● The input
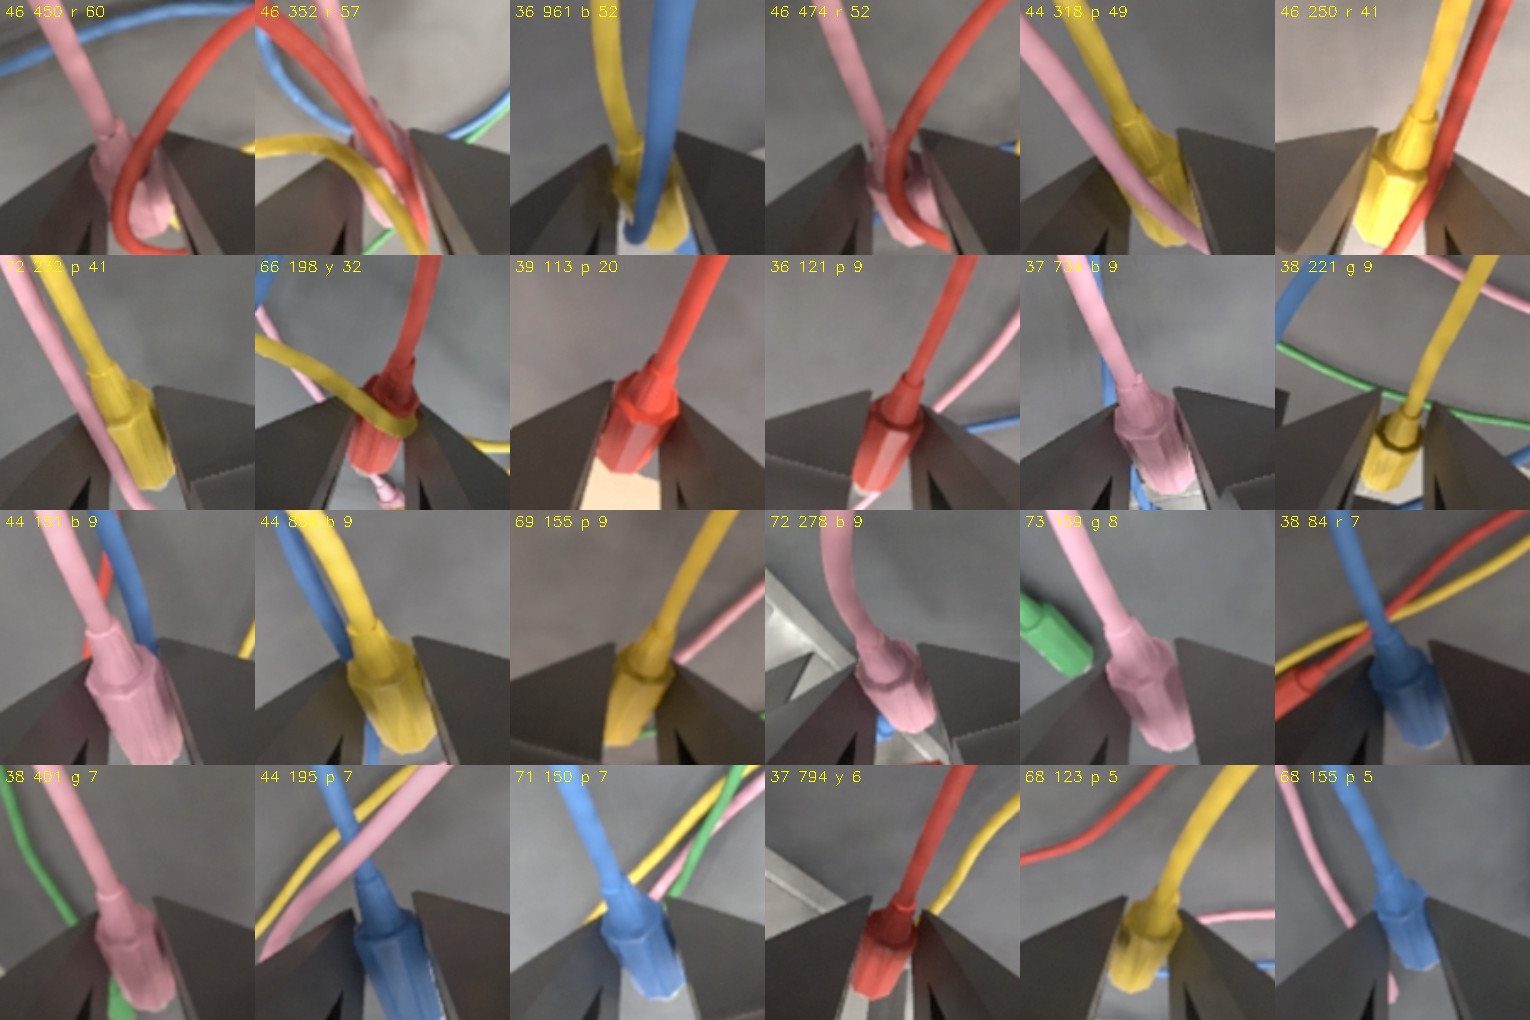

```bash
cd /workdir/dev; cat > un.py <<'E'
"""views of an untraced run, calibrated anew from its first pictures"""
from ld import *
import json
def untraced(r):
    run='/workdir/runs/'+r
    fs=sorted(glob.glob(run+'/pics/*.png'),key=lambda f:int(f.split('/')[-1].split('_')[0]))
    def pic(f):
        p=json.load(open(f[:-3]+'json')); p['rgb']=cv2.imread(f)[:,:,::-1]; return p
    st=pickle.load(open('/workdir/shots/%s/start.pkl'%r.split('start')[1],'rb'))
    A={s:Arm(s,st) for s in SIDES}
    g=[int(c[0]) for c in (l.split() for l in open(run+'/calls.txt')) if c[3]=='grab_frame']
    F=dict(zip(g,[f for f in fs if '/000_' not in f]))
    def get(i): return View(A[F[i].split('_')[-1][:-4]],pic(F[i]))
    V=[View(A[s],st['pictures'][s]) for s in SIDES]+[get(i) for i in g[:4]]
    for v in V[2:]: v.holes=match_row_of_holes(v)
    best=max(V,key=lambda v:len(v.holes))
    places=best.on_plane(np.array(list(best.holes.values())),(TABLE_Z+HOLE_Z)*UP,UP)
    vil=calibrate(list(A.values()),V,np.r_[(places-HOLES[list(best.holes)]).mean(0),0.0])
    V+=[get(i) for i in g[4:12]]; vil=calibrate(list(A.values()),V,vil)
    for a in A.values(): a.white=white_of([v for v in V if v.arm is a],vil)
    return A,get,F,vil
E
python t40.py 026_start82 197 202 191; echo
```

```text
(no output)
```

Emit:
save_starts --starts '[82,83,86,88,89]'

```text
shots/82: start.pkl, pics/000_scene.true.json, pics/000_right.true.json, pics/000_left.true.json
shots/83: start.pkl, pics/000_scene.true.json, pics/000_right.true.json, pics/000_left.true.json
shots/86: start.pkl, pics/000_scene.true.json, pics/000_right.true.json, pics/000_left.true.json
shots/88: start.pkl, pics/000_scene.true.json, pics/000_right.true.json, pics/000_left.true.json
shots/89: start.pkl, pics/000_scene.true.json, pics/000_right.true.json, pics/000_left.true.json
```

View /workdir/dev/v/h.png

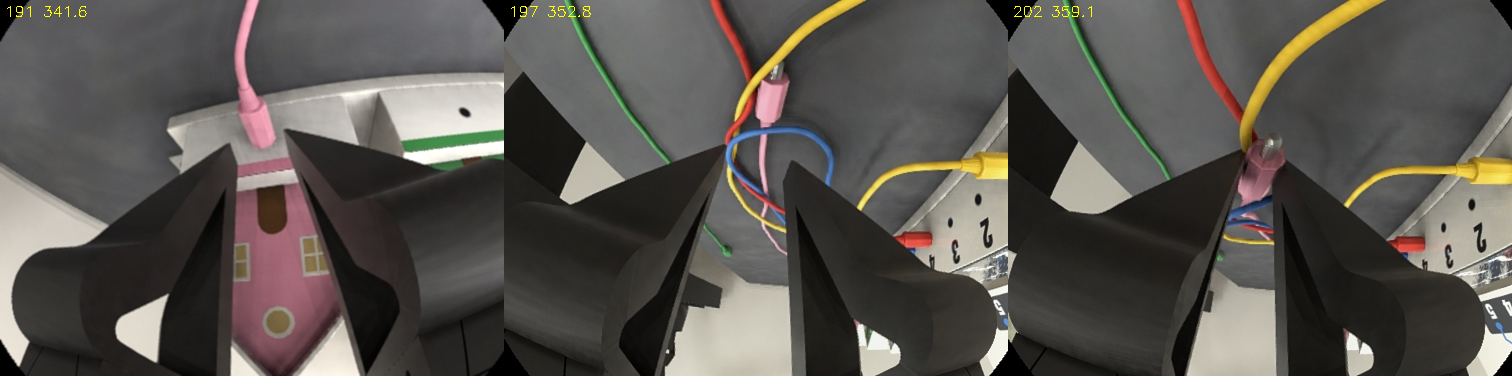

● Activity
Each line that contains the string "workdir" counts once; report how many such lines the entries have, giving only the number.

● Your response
4